L'écriture comme terrain de réflexion

Pour fixer sa pensée, Madeleine écrit, tout, tout le temps. Ses réflexions sont nombreuses, ses articles (publiés notamment dans la revue dominicaine La Vie spirituelle), et ses lettres, aussi. Elles sont actuellement l'objet d'une recension, intégrale et annotée par Gilles François et Bernard Pitaud aux éditions Nouvelle Cité.

Parmi ses écrits, certains font référence aujourd'hui. Nous autres, gens des rues, écrit en 1938, Missionnaires sans bateaux, écrit en 1943 (rendu public en 2000), la Joie de croire, publié à titre posthume en 1968, et, bien sûr, son œuvre de 1957, Ville marxiste, terre de mission, aux éditions du Cerf. «Le livre de sa vie», comme elle le qualifie, dans lequel elle témoigne de sa foi dans un dialogue constant avec ses amis communistes tout en livrant ses réflexions sur l'engagement des chrétiens en milieu marxiste. Dès lors, elle est sollicitée pour nombre de conférences, témoignages. Des notes lui sont même demandées dans le cadre de la préparation du concile Vatican II.

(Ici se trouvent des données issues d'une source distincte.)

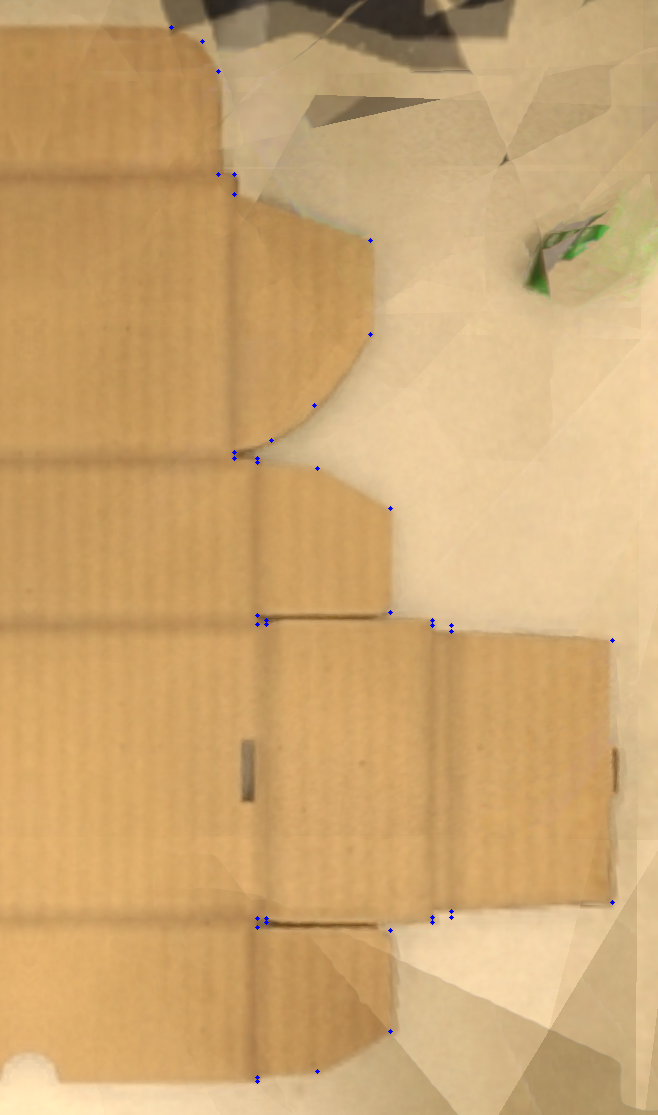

D'ailleurs, Madeleine Delbrêl se rend régulièrement à Rome (comme dans d'autres pays). Elle le fait notamment au moment de la crise des prêtres ouvriers et la Mission de France, dans les années 1950. Madeleine s'en va «là où se jouent toutes les décisions», «pour demander que cette grâce (l'apostolat des prêtres ouvriers, ndlr) – soit reconnue, fortifiée par l'Église.» À son retour, elle apprend qu'un prêtre lui avait obtenu un billet pour l'audience avec le pape Pie XII. Elle le rencontrera en 1953, ainsi que Pierre-Marie-Joseph Veuillot, futur archevêque de Paris, avec lequel Madeleine entretient alors une correspondance jusqu'à sa mort.